Murder on the Orient Express

Three Act Tragedy

and we took a break from only him and did him with others in Midwinter Murder

and returned to only him with Death in the Clouds

The ABC Murders

Murder in Mesopotamia

Cards on the Table


Murder in the Mews

Dumb Witness

Death on the Nile

Appointment with Death

Hercule Poirot's Christmas

Sad Cypress

One Two Buckle My Shoe

Evil Under the Sun

Five Little Pigs

The Hollow

The Labors of Hercules







About the Author
Agatha Christie is the most widely published author of all time and in any language, outsold only in the Bible and Shakespeare. Her books have sold more than a billion copies in English and another billion in a hundred foreign languages. She is the author of eighty crime novels and short-story collections, around thirty plays, two memoirs, and six novels written under the name Mary Westmacott

She first tried her hand at detective fiction while working in a hospital dispensary during World War I, creating the now-legendary Hercule Prior with her debut novel, The Mysterious Affair at Styles. In 1930, Miss Jane Marple made her first full-length novel appearance in The Murder at the Vicarage, quickly becoming another beloved and enduring character to rival Poirot's popularity. Additional series characters include the husband-and wife crime-fighting team of Tommy and Tuppence Beresford, private investigator Parker Pyne, and Scotland Yard detectives Superintendent Battle and Inspector Japp.
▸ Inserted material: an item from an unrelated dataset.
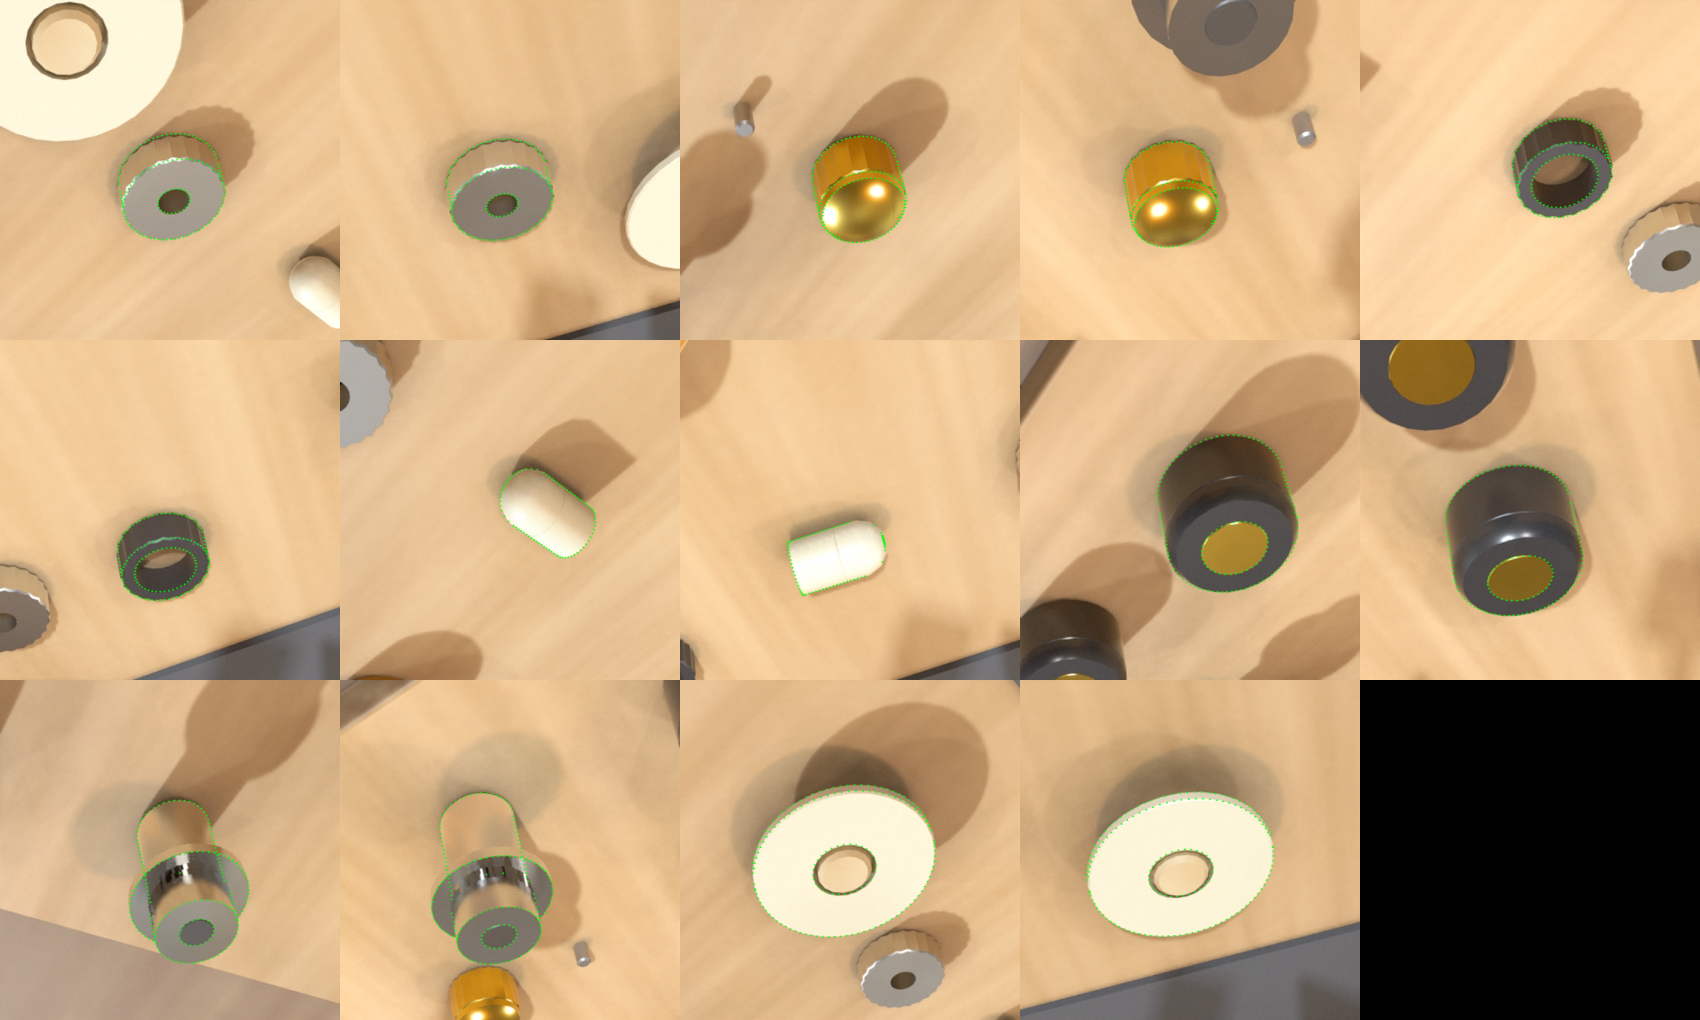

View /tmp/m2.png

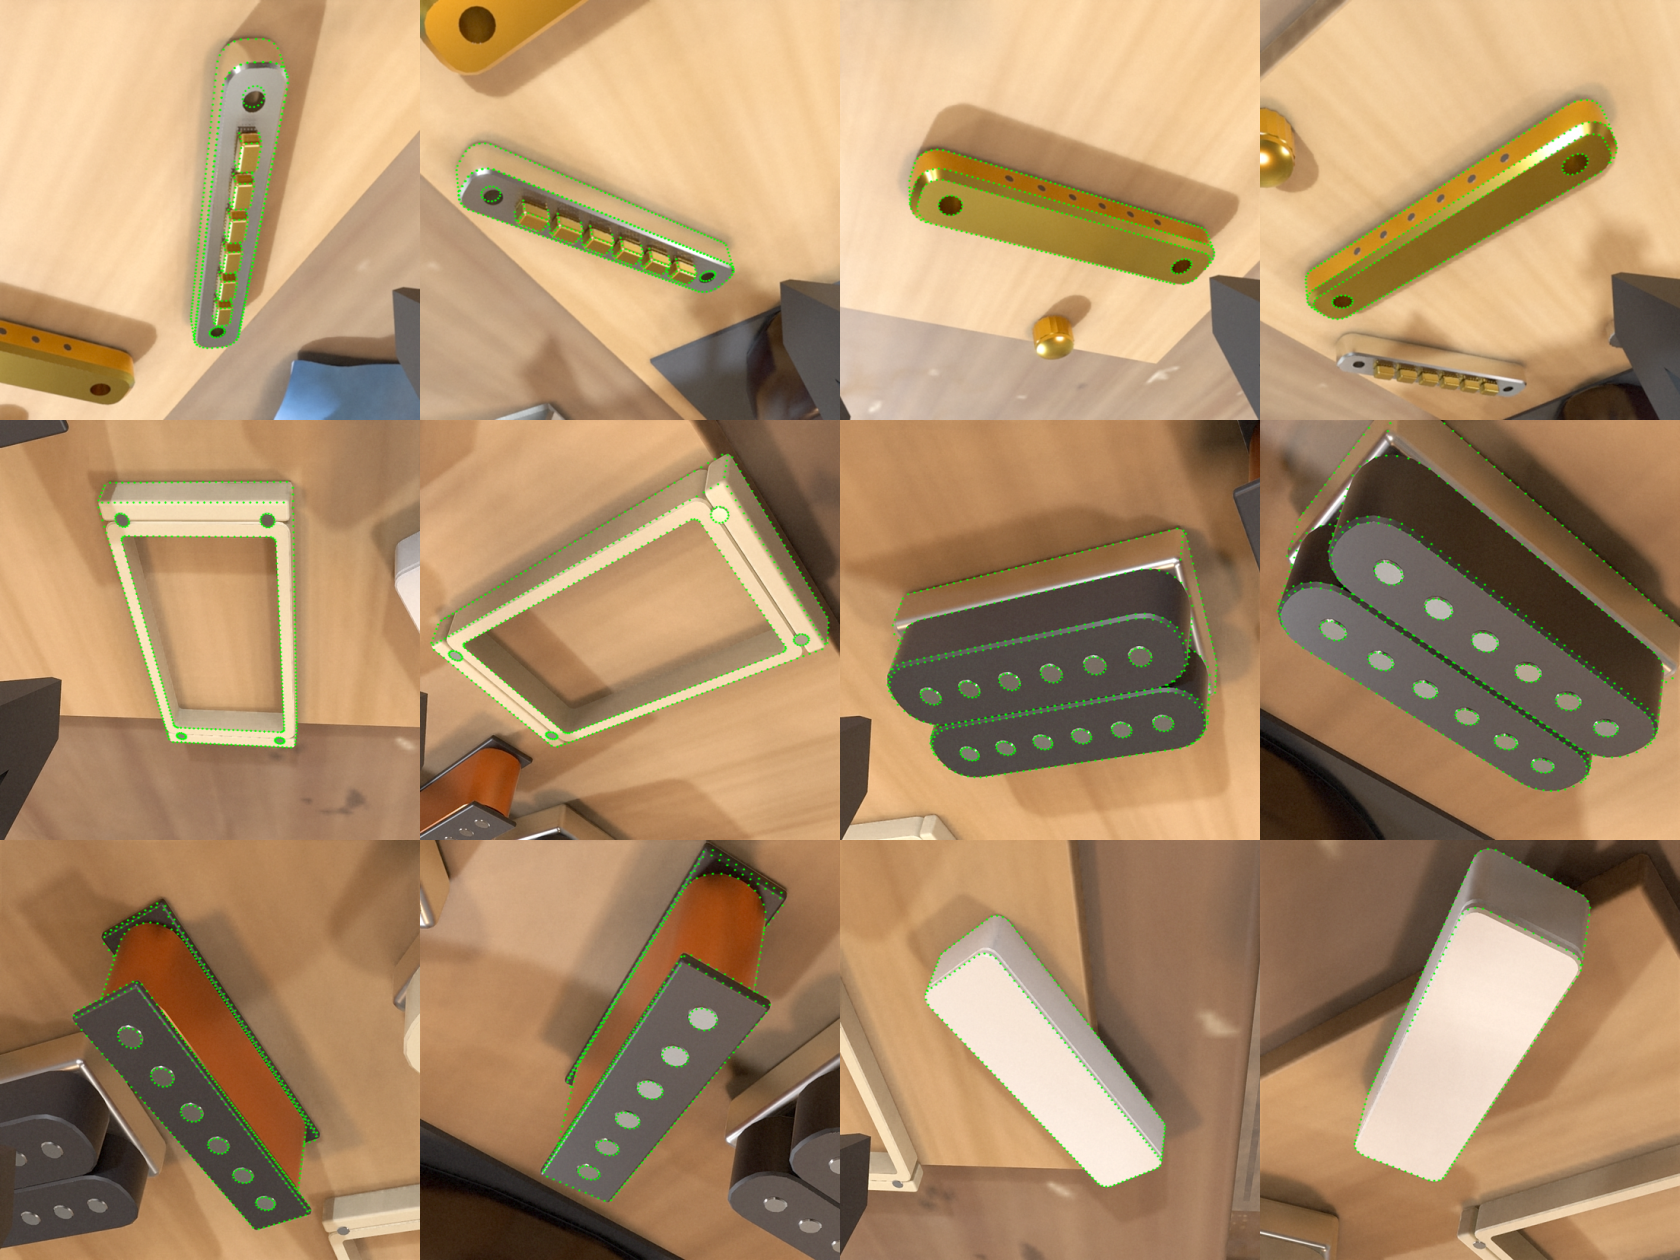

Many of Christie's novels and short stories were adapted into plays, films, and television series. The Mousetrap opened in 1952 and is the longest running play in history. Academy Award-nominated actor and director Kenneth Branagh helmed the acclaimed major motion picture Murder on the Orient Express in 2017 and its sequel, Death on the Nile, starring in both films as the Belgian detective. On the small screen Poirot has been most memorably portrayed by David Suchet, and Miss Marple by Joan Hickson and subsequently Geraldine McEwan and Julia McKenzie.

Christie was first married to Archibald Christie and then to archaeologist Sir Max Mallowan, whom she accompanied on expeditions to countries that would also serve as the settings for many of her novels. In 1971 she achieved one of Britain's highest honors when she was made a Dame of the British Empire. She died in 1976 at the age of eighty-five. The one-hundred-year anniversary of Agatha Christie stories and the debut of Hercule Poirot was celebrated around the world in 2020. Whom You Know will never stop celebrating it!